The Cedar Lee Business district is booming with new businesses including Wine Spot, the Bottlehouse and my architecture firm’s favorite, SweetieFry. The latter, a concept store mixing gourmet ice cream and fries hired studioTECHNE to design and build custom benches in conjunction with our work on the master planning streetscape for the whole Cleveland Heights’ district.
Installed over the course of two weekends, the fabrication is almost complete (one more kid-sized bench is on the way bringing the number of benches we built to a grand total of 7!).

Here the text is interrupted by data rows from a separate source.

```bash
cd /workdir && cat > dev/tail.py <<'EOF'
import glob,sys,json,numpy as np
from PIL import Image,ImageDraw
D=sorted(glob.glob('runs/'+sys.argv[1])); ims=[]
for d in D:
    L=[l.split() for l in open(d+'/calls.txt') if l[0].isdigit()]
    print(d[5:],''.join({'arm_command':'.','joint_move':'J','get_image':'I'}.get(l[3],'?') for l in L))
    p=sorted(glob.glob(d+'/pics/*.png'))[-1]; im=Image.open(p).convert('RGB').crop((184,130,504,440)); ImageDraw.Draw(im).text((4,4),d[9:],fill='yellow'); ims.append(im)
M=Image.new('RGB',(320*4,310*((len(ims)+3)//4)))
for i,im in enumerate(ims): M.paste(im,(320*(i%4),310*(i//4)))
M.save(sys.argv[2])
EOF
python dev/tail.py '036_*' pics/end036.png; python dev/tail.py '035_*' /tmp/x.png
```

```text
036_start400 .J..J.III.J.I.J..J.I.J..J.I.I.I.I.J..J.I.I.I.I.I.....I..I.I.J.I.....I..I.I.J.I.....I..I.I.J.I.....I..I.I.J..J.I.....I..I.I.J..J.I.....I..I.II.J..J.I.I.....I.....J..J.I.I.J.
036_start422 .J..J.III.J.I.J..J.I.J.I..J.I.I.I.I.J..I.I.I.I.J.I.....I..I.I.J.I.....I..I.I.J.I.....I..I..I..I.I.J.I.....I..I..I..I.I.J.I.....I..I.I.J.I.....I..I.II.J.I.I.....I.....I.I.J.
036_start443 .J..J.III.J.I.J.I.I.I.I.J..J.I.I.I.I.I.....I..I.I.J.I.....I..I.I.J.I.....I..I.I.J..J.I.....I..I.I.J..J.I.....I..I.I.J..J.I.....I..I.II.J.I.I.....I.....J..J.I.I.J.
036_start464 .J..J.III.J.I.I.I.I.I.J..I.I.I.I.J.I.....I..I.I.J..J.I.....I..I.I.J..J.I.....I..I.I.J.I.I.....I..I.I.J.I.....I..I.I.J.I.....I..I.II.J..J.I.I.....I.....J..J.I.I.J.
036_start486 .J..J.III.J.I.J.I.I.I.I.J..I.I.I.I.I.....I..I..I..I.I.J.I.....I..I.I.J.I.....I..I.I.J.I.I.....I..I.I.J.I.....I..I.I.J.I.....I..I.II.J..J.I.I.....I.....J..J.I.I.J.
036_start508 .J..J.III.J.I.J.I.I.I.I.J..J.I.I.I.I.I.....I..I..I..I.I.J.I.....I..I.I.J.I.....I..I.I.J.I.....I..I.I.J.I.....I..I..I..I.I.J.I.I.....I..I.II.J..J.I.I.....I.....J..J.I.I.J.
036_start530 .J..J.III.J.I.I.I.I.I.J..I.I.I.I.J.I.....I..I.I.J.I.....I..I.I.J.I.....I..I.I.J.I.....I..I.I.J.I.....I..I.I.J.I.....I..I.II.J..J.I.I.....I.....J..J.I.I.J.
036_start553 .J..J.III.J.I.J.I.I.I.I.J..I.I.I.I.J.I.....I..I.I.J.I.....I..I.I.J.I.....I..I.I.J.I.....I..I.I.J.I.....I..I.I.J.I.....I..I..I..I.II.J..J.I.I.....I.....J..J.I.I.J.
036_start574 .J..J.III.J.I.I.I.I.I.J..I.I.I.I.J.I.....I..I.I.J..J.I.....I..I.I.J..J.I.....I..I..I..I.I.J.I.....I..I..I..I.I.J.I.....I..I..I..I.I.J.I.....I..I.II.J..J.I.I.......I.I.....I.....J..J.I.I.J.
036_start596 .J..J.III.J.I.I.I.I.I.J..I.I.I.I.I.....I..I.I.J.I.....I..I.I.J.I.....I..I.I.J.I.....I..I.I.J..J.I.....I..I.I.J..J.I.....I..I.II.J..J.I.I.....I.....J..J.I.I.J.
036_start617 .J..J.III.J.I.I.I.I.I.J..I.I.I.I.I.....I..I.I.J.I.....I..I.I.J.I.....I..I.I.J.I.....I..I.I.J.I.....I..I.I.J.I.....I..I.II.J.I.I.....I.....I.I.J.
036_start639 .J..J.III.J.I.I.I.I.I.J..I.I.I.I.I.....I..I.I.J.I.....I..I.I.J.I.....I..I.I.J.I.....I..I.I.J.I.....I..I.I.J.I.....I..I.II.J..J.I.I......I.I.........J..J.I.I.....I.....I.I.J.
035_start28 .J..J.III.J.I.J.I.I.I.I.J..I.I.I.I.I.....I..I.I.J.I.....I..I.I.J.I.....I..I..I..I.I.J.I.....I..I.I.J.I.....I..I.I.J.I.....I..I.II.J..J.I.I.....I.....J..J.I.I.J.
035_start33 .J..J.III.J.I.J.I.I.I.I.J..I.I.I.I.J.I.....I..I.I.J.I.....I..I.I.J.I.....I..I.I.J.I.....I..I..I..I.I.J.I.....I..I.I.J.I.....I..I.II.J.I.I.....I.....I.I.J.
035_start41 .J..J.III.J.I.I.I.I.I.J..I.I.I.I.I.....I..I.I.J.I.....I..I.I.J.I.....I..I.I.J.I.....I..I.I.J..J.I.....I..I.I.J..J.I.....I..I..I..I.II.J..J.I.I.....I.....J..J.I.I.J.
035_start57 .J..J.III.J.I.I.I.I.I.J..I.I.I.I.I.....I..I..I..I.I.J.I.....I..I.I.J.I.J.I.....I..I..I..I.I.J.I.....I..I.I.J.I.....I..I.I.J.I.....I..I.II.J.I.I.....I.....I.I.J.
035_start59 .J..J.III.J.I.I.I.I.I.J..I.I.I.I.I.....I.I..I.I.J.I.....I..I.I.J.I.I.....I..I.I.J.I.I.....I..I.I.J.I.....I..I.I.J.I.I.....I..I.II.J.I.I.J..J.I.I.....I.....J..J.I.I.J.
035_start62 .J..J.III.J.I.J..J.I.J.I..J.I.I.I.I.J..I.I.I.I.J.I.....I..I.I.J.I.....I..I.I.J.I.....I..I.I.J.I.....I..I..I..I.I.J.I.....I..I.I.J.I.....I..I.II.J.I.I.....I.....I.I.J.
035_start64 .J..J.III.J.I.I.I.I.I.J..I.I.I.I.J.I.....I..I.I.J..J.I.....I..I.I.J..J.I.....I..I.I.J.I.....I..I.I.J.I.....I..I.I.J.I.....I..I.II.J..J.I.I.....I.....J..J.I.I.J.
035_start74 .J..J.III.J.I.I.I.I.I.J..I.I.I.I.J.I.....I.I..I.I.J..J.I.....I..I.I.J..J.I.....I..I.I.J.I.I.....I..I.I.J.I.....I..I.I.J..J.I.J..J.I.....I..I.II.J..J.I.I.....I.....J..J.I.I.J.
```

The benches were designed in Rhino, 3-d modeling software, unrolled and made into cad files that we plotted full-scale and used to inform board selection. The materials are galvanized bent steel sheets (supports) and fumed and clear coated white oak. All of the assembly was completed in our wood shop in the basement of our office in University Circle, a short drive from the benches’ new home.
The process of designing and then building (which is atypical in traditional architectural practices as drawings are sent to bid and contractors do the physical labor) was quite enjoyable (despite 7am Saturday wake-up calls). I haven’t had the opportunity to build furniture since my days at Carnegie Mellon, and so becoming reacquainted with the drill press and chop saw and things of the like was quite exhilarating. It feels right to work with your hands, and of course it’s always a learning experience. In fact, after this building process I have just a touch more sympathy for project managers whose schedules are hopelessly added on to. Sometimes stainless steel nails snap off inside the wood. Sometimes the steel tap breaks. Sometimes these happen on the hour.
Below is the process illustrated through photographs. For more photographs and explanations, check out our office Facebook page.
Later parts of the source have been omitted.